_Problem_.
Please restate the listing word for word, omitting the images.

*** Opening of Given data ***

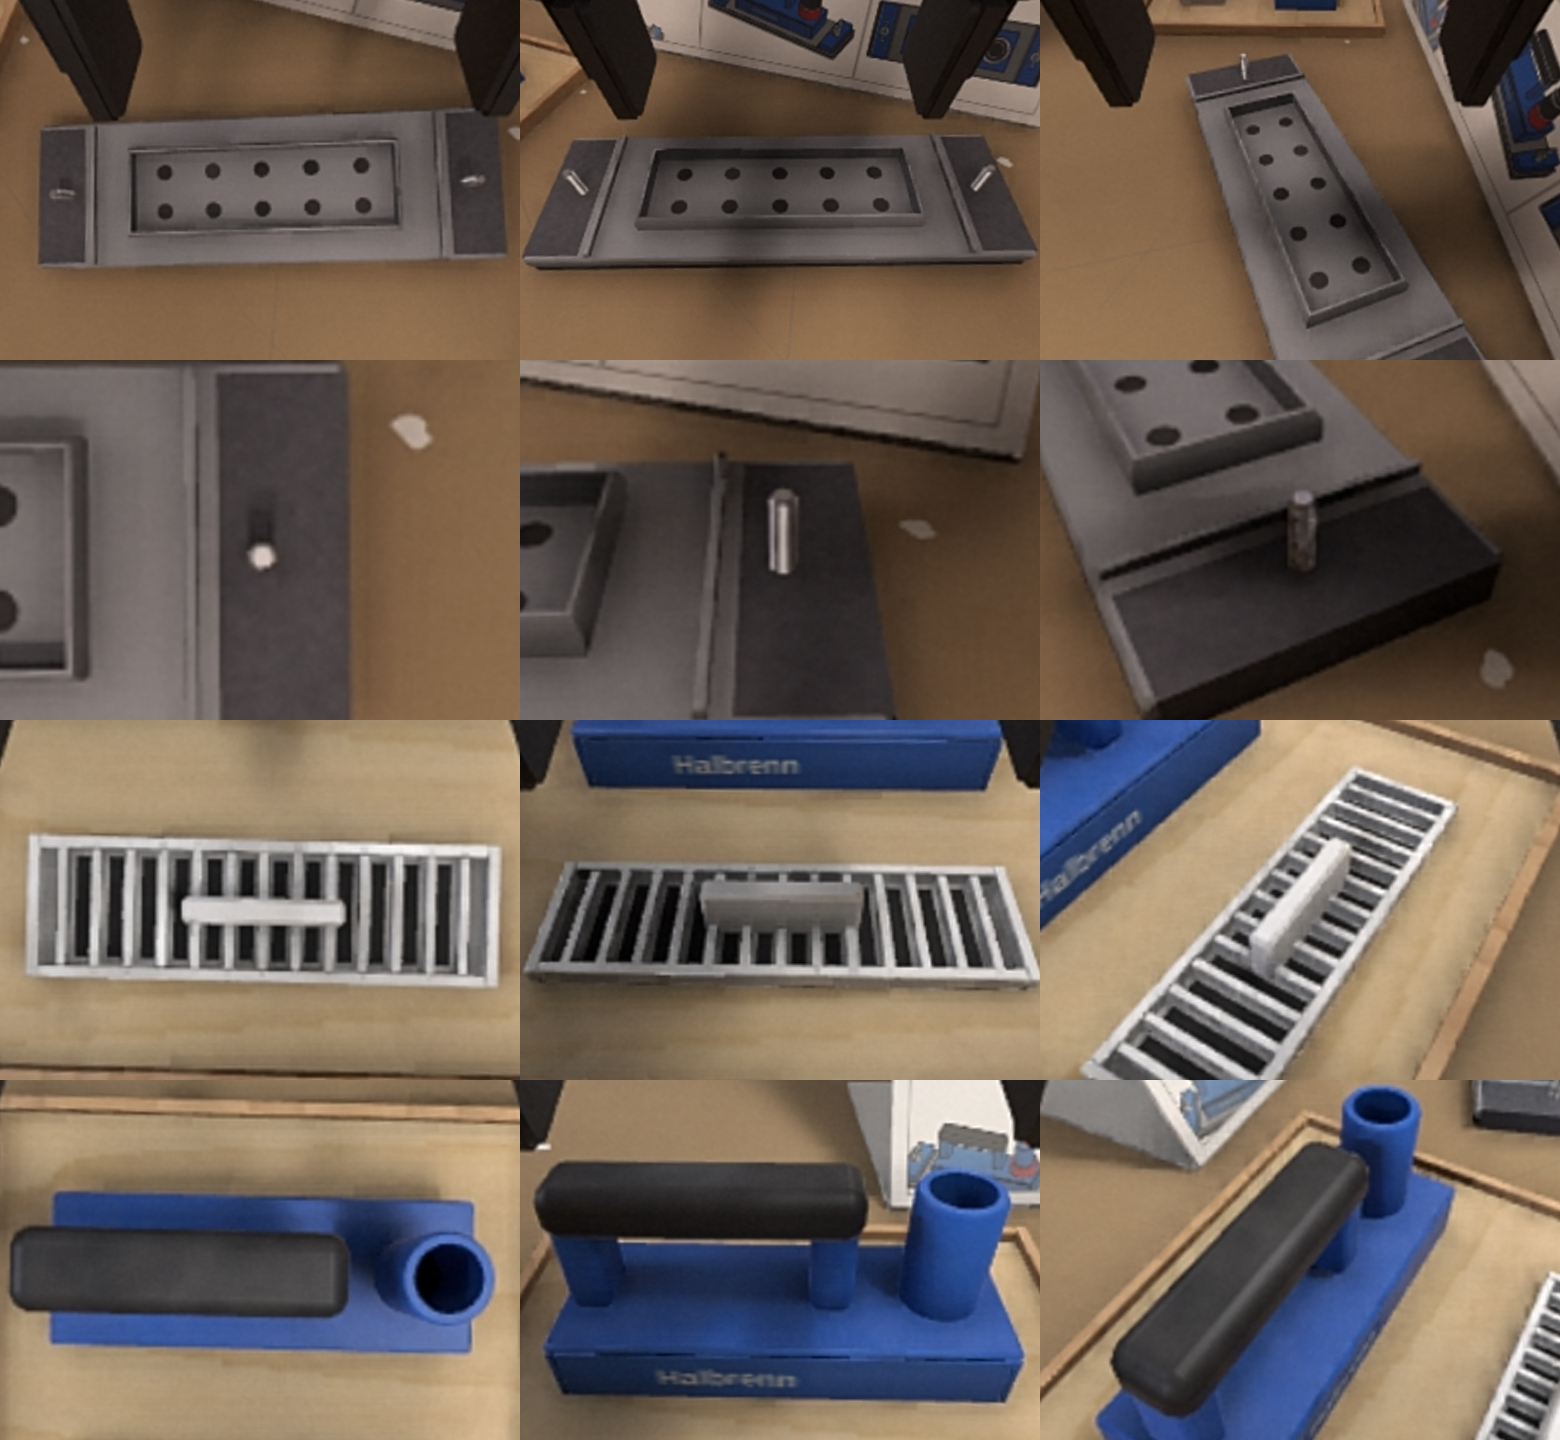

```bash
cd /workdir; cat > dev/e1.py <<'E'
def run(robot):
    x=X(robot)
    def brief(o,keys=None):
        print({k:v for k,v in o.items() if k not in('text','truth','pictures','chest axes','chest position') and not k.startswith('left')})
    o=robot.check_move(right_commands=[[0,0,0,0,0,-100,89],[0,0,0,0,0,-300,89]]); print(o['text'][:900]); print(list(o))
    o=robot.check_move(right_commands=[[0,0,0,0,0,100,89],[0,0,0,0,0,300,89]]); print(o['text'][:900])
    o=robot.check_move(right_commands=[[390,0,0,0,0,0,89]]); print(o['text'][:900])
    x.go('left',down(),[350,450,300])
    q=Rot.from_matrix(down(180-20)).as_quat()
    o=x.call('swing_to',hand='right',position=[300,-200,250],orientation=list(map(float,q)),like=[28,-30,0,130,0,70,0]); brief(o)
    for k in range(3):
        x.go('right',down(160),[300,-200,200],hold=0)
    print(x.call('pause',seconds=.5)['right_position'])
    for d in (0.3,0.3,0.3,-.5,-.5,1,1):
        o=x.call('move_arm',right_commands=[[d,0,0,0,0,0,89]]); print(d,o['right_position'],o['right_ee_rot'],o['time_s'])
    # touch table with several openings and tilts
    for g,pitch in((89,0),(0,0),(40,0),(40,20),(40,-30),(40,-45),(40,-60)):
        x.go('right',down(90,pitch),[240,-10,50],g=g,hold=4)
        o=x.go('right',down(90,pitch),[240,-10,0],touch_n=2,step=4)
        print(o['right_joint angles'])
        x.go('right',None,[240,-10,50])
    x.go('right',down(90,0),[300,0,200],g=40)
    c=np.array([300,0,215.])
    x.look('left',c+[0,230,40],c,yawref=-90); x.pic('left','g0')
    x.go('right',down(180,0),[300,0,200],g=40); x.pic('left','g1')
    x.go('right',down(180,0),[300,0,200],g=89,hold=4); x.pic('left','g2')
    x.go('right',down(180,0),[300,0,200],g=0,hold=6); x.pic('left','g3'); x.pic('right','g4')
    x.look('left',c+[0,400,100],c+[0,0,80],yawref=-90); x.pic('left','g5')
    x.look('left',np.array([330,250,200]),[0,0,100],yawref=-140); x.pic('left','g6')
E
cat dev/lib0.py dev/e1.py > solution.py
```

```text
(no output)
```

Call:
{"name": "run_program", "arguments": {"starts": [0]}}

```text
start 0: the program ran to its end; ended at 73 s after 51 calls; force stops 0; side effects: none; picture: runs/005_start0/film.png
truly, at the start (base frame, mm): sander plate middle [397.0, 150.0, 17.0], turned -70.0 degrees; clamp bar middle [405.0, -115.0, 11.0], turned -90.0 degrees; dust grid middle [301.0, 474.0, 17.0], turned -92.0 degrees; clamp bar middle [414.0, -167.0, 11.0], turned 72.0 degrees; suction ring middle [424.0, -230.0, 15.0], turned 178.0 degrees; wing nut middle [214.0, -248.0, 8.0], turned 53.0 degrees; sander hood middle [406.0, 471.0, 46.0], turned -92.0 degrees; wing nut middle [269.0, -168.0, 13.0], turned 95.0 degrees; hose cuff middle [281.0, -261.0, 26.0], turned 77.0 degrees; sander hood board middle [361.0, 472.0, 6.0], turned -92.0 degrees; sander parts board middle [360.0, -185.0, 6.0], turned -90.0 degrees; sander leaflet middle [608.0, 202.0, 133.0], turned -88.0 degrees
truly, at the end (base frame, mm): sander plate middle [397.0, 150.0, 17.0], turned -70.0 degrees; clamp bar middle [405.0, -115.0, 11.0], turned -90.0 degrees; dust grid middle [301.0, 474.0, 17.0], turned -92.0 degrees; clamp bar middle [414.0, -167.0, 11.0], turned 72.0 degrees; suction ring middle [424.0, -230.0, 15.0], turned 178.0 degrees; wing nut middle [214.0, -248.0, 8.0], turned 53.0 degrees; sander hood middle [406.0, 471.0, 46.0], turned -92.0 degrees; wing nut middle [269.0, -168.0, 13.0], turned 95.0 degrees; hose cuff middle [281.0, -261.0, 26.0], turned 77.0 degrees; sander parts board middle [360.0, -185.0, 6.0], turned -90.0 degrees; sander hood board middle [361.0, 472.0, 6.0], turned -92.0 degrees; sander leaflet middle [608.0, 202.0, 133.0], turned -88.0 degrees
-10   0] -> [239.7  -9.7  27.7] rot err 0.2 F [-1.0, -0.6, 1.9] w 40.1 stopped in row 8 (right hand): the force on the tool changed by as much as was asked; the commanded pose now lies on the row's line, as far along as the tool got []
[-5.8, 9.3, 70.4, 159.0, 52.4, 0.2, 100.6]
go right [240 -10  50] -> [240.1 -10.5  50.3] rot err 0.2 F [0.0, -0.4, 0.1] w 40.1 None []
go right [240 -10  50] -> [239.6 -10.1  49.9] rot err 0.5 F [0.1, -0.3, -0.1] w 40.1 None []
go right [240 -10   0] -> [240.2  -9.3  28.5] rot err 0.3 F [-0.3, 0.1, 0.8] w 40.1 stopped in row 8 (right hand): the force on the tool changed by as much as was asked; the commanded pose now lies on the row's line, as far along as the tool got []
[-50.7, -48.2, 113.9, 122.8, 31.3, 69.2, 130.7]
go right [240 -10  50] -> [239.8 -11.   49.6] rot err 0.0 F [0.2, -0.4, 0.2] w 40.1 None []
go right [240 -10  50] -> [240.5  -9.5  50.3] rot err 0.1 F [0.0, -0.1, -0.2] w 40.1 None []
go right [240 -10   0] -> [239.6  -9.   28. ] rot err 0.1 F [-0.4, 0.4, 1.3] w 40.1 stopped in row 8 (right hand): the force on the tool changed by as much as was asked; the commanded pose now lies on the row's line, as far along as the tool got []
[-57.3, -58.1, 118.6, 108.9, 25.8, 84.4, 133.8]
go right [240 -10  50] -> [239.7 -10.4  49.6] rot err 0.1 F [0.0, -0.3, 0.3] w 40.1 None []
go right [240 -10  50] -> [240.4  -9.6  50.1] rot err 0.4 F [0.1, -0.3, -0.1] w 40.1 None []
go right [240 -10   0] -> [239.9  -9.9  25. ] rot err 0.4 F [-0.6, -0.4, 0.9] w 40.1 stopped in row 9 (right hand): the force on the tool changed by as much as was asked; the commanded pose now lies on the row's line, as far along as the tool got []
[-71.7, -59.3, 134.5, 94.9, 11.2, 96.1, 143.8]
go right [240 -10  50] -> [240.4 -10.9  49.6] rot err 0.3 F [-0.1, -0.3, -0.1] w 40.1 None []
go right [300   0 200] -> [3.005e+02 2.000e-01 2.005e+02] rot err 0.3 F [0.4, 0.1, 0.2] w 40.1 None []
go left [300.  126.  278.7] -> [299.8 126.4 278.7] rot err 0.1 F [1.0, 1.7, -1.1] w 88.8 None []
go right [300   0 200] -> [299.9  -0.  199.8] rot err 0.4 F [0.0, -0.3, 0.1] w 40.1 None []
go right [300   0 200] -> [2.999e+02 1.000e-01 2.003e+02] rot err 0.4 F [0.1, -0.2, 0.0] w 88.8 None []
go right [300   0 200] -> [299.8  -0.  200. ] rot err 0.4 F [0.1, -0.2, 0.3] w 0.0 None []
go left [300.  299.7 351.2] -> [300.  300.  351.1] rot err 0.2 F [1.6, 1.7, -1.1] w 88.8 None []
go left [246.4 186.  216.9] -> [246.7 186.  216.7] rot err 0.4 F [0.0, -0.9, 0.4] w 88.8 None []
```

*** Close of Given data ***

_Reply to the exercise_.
```bash
cd /workdir; cat > dev/e1.py <<'E'
def run(robot):
    x=X(robot)
    def brief(o,keys=None):
        print({k:v for k,v in o.items() if k not in('text','truth','pictures','chest axes','chest position') and not k.startswith('left')})
    o=robot.check_move(right_commands=[[0,0,0,0,0,-100,89],[0,0,0,0,0,-300,89]]); print(o['text'][:900]); print(list(o))
    o=robot.check_move(right_commands=[[0,0,0,0,0,100,89],[0,0,0,0,0,300,89]]); print(o['text'][:900])
    o=robot.check_move(right_commands=[[390,0,0,0,0,0,89]]); print(o['text'][:900])
    x.go('left',down(),[350,450,300])
    q=Rot.from_matrix(down(180-20)).as_quat()
    o=x.call('swing_to',hand='right',position=[300,-200,250],orientation=list(map(float,q)),like=[28,-30,0,130,0,70,0]); brief(o)
    for k in range(3):
        x.go('right',down(160),[300,-200,200],hold=0)
    print(x.call('pause',seconds=.5)['right_position'])
    for d in (0.3,0.3,0.3,-.5,-.5,1,1):
        o=x.call('move_arm',right_commands=[[d,0,0,0,0,0,89]]); print(d,o['right_position'],o['right_ee_rot'],o['time_s'])
    # touch table with several openings and tilts
    for g,pitch in((89,0),(0,0),(40,0),(40,20),(40,-30),(40,-45),(40,-60)):
        x.go('right',down(90,pitch),[240,-10,50],g=g,hold=4)
        o=x.go('right',down(90,pitch),[240,-10,0],touch_n=2,step=4)
        print(o['right_joint angles'])
        x.go('right',None,[240,-10,50])
    x.go('right',down(90,0),[300,0,200],g=40)
    c=np.array([300,0,215.])
    x.look('left',c+[0,230,40],c,yawref=-90); x.pic('left','g0')
    x.go('right',down(180,0),[300,0,200],g=40); x.pic('left','g1')
    x.go('right',down(180,0),[300,0,200],g=89,hold=4); x.pic('left','g2')
    x.go('right',down(180,0),[300,0,200],g=0,hold=6); x.pic('left','g3'); x.pic('right','g4')
    x.look('left',c+[0,400,100],c+[0,0,80],yawref=-90); x.pic('left','g5')
    x.look('left',np.array([330,250,200]),[0,0,100],yawref=-140); x.pic('left','g6')
E
cat dev/lib0.py dev/e1.py > solution.py
```

```text
(no output)
```

Call:
{"name": "run_program", "arguments": {"starts": [0]}}

```text
start 0: the program ran to its end; ended at 73 s after 51 calls; force stops 0; side effects: none; picture: runs/005_start0/film.png
truly, at the start (base frame, mm): sander plate middle [397.0, 150.0, 17.0], turned -70.0 degrees; clamp bar middle [405.0, -115.0, 11.0], turned -90.0 degrees; dust grid middle [301.0, 474.0, 17.0], turned -92.0 degrees; clamp bar middle [414.0, -167.0, 11.0], turned 72.0 degrees; suction ring middle [424.0, -230.0, 15.0], turned 178.0 degrees; wing nut middle [214.0, -248.0, 8.0], turned 53.0 degrees; sander hood middle [406.0, 471.0, 46.0], turned -92.0 degrees; wing nut middle [269.0, -168.0, 13.0], turned 95.0 degrees; hose cuff middle [281.0, -261.0, 26.0], turned 77.0 degrees; sander hood board middle [361.0, 472.0, 6.0], turned -92.0 degrees; sander parts board middle [360.0, -185.0, 6.0], turned -90.0 degrees; sander leaflet middle [608.0, 202.0, 133.0], turned -88.0 degrees
truly, at the end (base frame, mm): sander plate middle [397.0, 150.0, 17.0], turned -70.0 degrees; clamp bar middle [405.0, -115.0, 11.0], turned -90.0 degrees; dust grid middle [301.0, 474.0, 17.0], turned -92.0 degrees; clamp bar middle [414.0, -167.0, 11.0], turned 72.0 degrees; suction ring middle [424.0, -230.0, 15.0], turned 178.0 degrees; wing nut middle [214.0, -248.0, 8.0], turned 53.0 degrees; sander hood middle [406.0, 471.0, 46.0], turned -92.0 degrees; wing nut middle [269.0, -168.0, 13.0], turned 95.0 degrees; hose cuff middle [281.0, -261.0, 26.0], turned 77.0 degrees; sander parts board middle [360.0, -185.0, 6.0], turned -90.0 degrees; sander hood board middle [361.0, 472.0, 6.0], turned -92.0 degrees; sander leaflet middle [608.0, 202.0, 133.0], turned -88.0 degrees
-10   0] -> [239.7  -9.7  27.7] rot err 0.2 F [-1.0, -0.6, 1.9] w 40.1 stopped in row 8 (right hand): the force on the tool changed by as much as was asked; the commanded pose now lies on the row's line, as far along as the tool got []
[-5.8, 9.3, 70.4, 159.0, 52.4, 0.2, 100.6]
go right [240 -10  50] -> [240.1 -10.5  50.3] rot err 0.2 F [0.0, -0.4, 0.1] w 40.1 None []
go right [240 -10  50] -> [239.6 -10.1  49.9] rot err 0.5 F [0.1, -0.3, -0.1] w 40.1 None []
go right [240 -10   0] -> [240.2  -9.3  28.5] rot err 0.3 F [-0.3, 0.1, 0.8] w 40.1 stopped in row 8 (right hand): the force on the tool changed by as much as was asked; the commanded pose now lies on the row's line, as far along as the tool got []
[-50.7, -48.2, 113.9, 122.8, 31.3, 69.2, 130.7]
go right [240 -10  50] -> [239.8 -11.   49.6] rot err 0.0 F [0.2, -0.4, 0.2] w 40.1 None []
go right [240 -10  50] -> [240.5  -9.5  50.3] rot err 0.1 F [0.0, -0.1, -0.2] w 40.1 None []
go right [240 -10   0] -> [239.6  -9.   28. ] rot err 0.1 F [-0.4, 0.4, 1.3] w 40.1 stopped in row 8 (right hand): the force on the tool changed by as much as was asked; the commanded pose now lies on the row's line, as far along as the tool got []
[-57.3, -58.1, 118.6, 108.9, 25.8, 84.4, 133.8]
go right [240 -10  50] -> [239.7 -10.4  49.6] rot err 0.1 F [0.0, -0.3, 0.3] w 40.1 None []
go right [240 -10  50] -> [240.4  -9.6  50.1] rot err 0.4 F [0.1, -0.3, -0.1] w 40.1 None []
go right [240 -10   0] -> [239.9  -9.9  25. ] rot err 0.4 F [-0.6, -0.4, 0.9] w 40.1 stopped in row 9 (right hand): the force on the tool changed by as much as was asked; the commanded pose now lies on the row's line, as far along as the tool got []
[-71.7, -59.3, 134.5, 94.9, 11.2, 96.1, 143.8]
go right [240 -10  50] -> [240.4 -10.9  49.6] rot err 0.3 F [-0.1, -0.3, -0.1] w 40.1 None []
go right [300   0 200] -> [3.005e+02 2.000e-01 2.005e+02] rot err 0.3 F [0.4, 0.1, 0.2] w 40.1 None []
go left [300.  126.  278.7] -> [299.8 126.4 278.7] rot err 0.1 F [1.0, 1.7, -1.1] w 88.8 None []
go right [300   0 200] -> [299.9  -0.  199.8] rot err 0.4 F [0.0, -0.3, 0.1] w 40.1 None []
go right [300   0 200] -> [2.999e+02 1.000e-01 2.003e+02] rot err 0.4 F [0.1, -0.2, 0.0] w 88.8 None []
go right [300   0 200] -> [299.8  -0.  200. ] rot err 0.4 F [0.1, -0.2, 0.3] w 0.0 None []
go left [300.  299.7 351.2] -> [300.  300.  351.1] rot err 0.2 F [1.6, 1.7, -1.1] w 88.8 None []
go left [246.4 186.  216.9] -> [246.7 186.  216.7] rot err 0.4 F [0.0, -0.9, 0.4] w 88.8 None []
```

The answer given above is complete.